The relaunch kicked off with a media event at Gatwick airport on 2 April

with an estimated cost of pounds 8 million.

Four hundred and sixty reporters from 45 countries gathered in a blue

velvet-lined 55,000 sq ft hanger to view an Air France Concorde decked

out in blue livery, while senior Pepsi executives announced the

rebranding, screened the new ads and revealed a deal with youth music

channel MTV in Europe and Latin America.

In line with its tried and tested celebrity strategy, Andre Agassi,

Cindy Crawford ‘the First Lady of Pepsi’ and Claudia Schiffer, stars of

the new TV advertisements were rolled out to confirm that Pepsi had

teen-friendly status.
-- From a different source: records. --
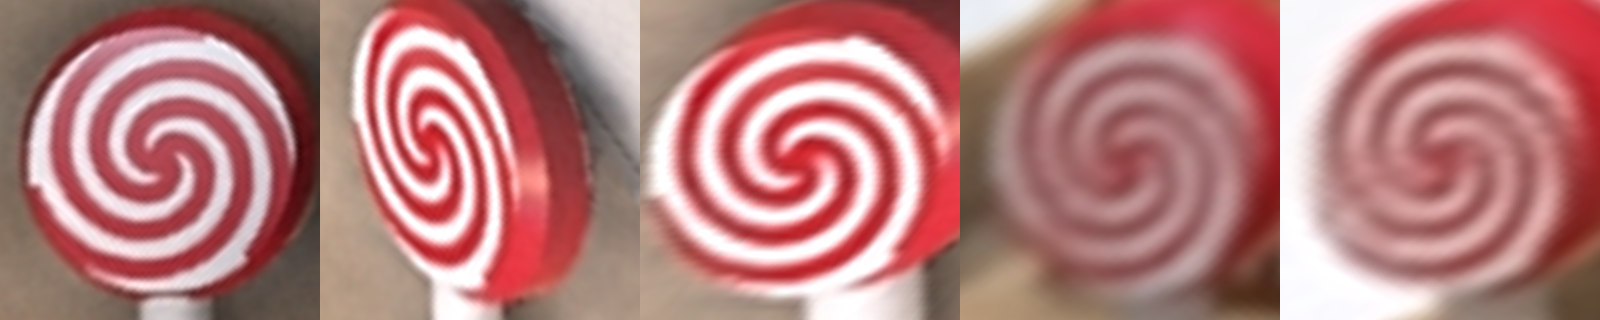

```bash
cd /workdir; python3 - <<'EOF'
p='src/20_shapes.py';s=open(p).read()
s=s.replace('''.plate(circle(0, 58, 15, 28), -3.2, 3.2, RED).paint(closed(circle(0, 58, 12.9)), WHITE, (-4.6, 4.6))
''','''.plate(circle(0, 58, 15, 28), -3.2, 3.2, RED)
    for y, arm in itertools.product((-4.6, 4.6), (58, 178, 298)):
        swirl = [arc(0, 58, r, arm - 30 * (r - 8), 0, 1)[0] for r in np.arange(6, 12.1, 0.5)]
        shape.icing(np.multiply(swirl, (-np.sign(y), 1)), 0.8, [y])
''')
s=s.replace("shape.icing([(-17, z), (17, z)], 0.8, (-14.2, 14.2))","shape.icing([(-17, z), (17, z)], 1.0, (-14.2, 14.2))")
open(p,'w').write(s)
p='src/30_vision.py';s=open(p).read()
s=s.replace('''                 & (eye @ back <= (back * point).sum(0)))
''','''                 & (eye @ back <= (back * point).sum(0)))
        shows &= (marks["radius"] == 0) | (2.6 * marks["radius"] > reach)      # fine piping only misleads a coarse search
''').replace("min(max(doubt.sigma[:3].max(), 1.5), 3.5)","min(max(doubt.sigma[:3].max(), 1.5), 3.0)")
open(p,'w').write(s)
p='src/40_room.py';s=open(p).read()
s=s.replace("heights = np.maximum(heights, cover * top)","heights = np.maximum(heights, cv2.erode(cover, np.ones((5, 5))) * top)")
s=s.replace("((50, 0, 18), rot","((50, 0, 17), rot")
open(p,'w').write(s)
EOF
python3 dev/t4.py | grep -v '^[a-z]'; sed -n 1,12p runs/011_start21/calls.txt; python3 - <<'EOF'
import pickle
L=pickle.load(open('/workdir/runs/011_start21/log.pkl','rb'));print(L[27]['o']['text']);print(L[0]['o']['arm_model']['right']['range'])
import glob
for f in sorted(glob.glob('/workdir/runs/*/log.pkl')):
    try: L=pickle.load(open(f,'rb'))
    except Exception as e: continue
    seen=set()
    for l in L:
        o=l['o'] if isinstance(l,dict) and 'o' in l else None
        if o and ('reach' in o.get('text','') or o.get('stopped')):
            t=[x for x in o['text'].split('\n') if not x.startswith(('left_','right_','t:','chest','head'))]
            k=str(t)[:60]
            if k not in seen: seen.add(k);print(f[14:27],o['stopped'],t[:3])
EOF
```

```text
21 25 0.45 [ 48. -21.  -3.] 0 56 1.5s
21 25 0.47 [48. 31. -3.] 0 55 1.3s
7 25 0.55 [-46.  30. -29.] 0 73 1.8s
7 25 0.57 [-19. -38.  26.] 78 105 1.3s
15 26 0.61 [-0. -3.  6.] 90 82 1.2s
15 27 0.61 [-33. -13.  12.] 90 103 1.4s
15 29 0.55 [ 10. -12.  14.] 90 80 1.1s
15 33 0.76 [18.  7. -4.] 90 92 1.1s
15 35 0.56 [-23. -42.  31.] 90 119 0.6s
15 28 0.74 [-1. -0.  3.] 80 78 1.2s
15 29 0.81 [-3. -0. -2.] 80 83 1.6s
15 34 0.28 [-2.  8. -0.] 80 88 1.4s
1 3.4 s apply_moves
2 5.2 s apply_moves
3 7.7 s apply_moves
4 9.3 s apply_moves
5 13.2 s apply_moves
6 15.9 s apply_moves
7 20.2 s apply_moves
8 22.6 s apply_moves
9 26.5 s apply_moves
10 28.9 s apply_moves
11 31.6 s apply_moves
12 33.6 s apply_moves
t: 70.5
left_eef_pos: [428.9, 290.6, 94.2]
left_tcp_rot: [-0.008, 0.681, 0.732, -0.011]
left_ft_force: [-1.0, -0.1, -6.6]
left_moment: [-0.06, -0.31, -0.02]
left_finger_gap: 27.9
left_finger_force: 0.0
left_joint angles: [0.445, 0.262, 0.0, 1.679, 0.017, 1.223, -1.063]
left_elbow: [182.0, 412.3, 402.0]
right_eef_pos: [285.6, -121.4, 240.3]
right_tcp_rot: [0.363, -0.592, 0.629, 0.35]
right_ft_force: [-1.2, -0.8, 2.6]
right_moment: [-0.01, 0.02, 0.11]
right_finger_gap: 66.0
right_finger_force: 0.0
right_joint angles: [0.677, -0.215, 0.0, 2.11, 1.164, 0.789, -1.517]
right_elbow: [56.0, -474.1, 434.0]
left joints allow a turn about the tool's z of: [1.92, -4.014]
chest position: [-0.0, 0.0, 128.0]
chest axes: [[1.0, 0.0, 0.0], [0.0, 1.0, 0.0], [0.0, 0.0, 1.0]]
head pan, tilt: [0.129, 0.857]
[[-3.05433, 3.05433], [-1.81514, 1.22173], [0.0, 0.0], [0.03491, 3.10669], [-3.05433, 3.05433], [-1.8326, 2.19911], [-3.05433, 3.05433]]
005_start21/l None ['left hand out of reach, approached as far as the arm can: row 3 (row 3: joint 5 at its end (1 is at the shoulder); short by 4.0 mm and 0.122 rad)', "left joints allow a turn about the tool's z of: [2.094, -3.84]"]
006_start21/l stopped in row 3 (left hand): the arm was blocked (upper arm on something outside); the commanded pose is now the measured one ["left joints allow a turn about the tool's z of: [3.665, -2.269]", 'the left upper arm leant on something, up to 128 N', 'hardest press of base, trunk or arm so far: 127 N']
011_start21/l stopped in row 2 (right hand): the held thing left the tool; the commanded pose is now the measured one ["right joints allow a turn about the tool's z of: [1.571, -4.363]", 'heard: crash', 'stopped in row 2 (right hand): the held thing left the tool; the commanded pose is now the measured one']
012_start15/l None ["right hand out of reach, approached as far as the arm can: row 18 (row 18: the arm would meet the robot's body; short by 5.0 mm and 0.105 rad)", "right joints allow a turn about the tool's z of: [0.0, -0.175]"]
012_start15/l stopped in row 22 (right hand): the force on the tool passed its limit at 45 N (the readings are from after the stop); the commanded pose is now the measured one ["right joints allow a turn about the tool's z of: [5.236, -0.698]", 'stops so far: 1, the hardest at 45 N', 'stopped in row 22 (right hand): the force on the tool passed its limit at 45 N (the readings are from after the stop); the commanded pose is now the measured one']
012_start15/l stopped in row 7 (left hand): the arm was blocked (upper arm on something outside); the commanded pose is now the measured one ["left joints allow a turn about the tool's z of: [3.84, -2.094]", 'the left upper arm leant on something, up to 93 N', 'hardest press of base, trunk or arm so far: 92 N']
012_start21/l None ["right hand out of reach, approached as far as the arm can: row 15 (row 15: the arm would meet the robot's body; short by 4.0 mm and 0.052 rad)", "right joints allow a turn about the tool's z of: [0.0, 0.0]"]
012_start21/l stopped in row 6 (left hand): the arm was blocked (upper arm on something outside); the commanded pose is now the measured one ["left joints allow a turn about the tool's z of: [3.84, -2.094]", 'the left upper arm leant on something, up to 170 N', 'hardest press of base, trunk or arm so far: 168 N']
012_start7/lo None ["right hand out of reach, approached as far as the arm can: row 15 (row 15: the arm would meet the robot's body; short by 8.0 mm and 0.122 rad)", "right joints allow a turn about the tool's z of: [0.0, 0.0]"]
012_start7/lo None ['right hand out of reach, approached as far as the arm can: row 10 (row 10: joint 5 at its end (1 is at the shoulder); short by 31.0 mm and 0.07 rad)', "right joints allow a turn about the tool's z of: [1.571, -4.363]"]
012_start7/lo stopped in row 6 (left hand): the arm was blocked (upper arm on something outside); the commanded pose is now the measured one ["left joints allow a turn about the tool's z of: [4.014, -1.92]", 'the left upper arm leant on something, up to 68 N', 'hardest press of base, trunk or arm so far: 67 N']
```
In the run up to the event, the Daily Mirror ran a

series of teaser editorials before going the whole hog on the day and

donning a mauve masthead and blue newsprint in a deal believed to have

cost around pounds 2 million.

A plan to dye Rangers Football Club’s pitch blue for an estimated pounds

100,000 was abandoned when it was realised the stunt was likely to

alienate Celtic fans.


UK media coverage included 74 mins 30 seconds of radio and one and a

half hours of television as well as almost comprehensive press coverage.

Freud put the value of coverage at pounds 1.8 million minus the Mirror

deal, which it values at pounds 1 million.

Judicious leaking of information resulted in previews of the can design,

the ad campaigns and rumours about the painting of Concorde on News at

Ten on 1 April.

International results have yet to be evaluated, but Pepsico claim

saturation coverage with particularly strong results in Eastern Europe.

By 9 April, Pepsi research recorded a 76 per cent awareness of the

colour change, although a Neilsen report leaked to the Sun last week

claimed that Pepsi sales have fallen since the launch.


A wide-ranging campaign which succeeded, not only in pulling in media

from around the globe, but also managed to cloak the fact that a change

of packaging for a soft drink isn’t much to write home about.

A triumph of perception over reality. But will it sell more fizz?